The Importance of Containing Healthcare Costs


The national debt and persistent budget deficits are a serious concern. At $19.8 trillion, or $165,500 per taxpayer, the U.S. national debt is at 105 percent of gross domestic product (GDP), a peacetime record. So long as the national debt grows faster than the economy, as it did in 2016, the debt-to-GDP ratio will only increase.

Increases in the national debt are largely being driven by increasing health care costs, particularly through the Medicare program. In 2016, approximately 30 percent of federal spending was used for healthcare, in contrast to only three percent in 1960. If the federal government was still spending three percent of its budget on healthcare, the $550 billion budget deficit in 2016 would have instead been a $500 billion surplus.

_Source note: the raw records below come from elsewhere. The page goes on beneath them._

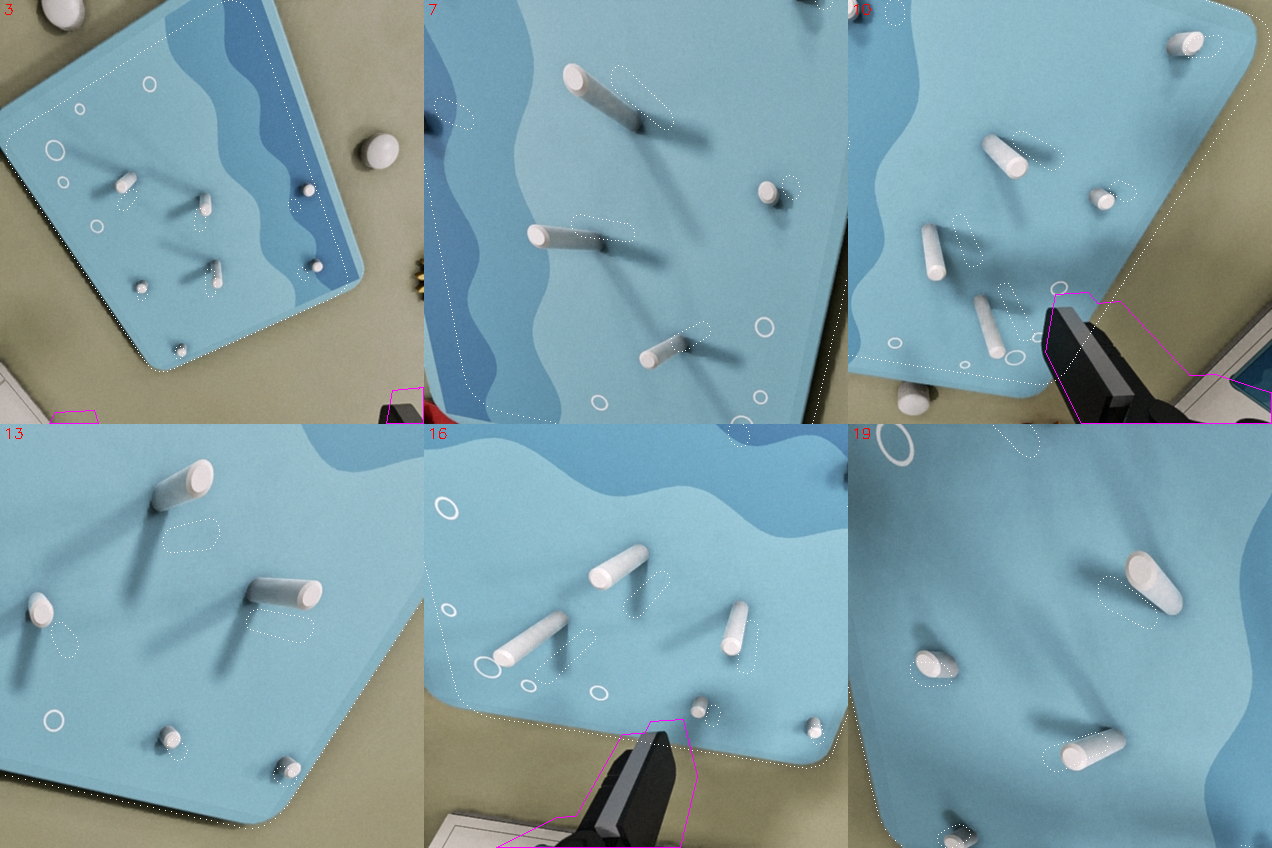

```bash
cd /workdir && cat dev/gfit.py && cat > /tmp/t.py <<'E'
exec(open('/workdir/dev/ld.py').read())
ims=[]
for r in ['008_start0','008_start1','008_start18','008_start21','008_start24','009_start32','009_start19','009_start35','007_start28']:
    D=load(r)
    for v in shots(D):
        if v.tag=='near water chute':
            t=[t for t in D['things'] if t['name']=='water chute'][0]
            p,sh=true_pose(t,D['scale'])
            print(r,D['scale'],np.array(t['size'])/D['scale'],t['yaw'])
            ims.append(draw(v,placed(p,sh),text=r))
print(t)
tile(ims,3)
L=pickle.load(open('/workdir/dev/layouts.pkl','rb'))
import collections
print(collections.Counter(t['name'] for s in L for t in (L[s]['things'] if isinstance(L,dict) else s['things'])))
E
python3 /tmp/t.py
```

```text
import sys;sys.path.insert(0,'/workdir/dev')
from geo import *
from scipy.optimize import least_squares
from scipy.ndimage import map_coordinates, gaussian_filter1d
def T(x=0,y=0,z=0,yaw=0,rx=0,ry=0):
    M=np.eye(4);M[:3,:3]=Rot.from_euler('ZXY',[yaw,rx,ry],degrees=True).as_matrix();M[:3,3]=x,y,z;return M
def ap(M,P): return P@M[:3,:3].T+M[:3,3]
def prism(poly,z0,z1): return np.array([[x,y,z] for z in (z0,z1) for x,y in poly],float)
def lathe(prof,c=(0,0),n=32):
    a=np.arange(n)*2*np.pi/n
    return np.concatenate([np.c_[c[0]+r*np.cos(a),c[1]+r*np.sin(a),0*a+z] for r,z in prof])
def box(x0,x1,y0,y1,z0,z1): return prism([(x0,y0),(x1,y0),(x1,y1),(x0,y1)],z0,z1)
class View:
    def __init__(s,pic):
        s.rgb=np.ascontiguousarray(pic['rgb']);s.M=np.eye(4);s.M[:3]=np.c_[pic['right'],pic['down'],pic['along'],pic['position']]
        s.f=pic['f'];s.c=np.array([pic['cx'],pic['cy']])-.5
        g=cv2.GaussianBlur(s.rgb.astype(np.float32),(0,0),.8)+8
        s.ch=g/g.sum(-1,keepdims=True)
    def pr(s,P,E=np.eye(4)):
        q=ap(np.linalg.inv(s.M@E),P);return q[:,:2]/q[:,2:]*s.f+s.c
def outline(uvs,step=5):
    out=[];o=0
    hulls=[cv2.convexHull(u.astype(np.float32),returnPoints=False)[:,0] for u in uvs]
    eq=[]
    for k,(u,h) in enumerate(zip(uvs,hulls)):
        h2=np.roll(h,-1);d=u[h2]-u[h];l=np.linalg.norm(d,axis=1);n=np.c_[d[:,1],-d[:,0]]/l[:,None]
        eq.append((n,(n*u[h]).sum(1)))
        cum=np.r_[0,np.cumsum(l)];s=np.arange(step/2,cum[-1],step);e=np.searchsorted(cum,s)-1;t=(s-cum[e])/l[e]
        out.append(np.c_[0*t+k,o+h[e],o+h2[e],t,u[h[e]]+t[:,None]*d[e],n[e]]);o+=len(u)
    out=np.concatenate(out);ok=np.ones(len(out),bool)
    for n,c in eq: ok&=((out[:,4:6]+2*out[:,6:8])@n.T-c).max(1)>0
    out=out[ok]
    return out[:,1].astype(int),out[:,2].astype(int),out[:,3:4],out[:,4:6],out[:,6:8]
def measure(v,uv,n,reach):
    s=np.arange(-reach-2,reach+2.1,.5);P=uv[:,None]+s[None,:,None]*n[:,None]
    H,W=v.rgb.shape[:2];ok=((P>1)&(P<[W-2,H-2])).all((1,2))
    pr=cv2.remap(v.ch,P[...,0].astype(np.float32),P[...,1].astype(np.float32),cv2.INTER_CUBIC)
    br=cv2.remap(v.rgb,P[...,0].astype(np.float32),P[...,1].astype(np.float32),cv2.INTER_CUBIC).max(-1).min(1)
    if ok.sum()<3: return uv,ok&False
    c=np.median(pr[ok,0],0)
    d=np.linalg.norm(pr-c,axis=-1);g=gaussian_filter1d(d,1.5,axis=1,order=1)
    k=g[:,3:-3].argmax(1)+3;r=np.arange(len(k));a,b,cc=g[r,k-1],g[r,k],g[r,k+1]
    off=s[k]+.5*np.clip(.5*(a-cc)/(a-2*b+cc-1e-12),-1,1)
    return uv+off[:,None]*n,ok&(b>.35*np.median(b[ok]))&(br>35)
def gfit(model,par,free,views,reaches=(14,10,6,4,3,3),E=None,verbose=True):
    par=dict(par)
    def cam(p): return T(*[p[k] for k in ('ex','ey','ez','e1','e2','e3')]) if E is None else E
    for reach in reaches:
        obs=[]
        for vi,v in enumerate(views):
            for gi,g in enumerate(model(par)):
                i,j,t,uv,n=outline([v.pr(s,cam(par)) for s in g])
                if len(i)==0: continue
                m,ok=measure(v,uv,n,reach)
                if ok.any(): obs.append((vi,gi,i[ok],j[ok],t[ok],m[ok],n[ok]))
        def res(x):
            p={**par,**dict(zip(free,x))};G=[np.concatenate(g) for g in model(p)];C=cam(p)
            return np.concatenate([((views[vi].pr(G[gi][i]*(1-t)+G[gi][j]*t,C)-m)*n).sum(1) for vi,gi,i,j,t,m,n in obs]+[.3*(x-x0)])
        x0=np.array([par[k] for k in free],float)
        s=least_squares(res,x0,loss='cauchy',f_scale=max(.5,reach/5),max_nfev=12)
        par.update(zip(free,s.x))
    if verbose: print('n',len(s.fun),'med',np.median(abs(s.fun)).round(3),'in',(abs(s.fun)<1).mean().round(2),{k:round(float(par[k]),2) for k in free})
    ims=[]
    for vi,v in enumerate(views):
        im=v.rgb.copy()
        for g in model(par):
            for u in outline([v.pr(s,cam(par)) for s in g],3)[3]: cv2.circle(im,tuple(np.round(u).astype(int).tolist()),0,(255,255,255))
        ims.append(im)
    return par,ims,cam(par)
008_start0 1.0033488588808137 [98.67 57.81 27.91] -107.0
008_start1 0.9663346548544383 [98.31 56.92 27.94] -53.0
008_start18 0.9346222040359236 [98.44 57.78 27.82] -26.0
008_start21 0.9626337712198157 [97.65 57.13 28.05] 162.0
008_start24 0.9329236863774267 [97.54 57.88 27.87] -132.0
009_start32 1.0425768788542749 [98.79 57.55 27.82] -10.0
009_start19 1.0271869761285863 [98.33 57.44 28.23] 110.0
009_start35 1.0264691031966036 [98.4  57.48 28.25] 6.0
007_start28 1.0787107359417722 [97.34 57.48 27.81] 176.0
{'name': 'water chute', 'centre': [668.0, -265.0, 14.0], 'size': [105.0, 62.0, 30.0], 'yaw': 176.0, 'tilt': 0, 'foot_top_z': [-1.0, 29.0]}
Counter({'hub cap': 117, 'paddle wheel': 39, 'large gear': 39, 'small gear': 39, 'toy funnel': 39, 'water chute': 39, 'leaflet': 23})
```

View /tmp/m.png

The federal Medicare program did not exist in 1960, illustrating that this program is largely responsible for the current budgetary situation. People often incorrectly blame Social Security and defense spending for the budget deficit. To see why this is incorrect, note that in 1960, Social Security was 13.4 percent of federal spending, compared to 23.3 percent in 2016. Reducing Social Security spending back to its 1960 level would not balance the budget. Defense spending was 50 percent of the federal budget in 1960 compared to 15 percent in 2016. This reduction in defense spending as a proportion of total federal spending saves the federal government $1.4 trillion per year.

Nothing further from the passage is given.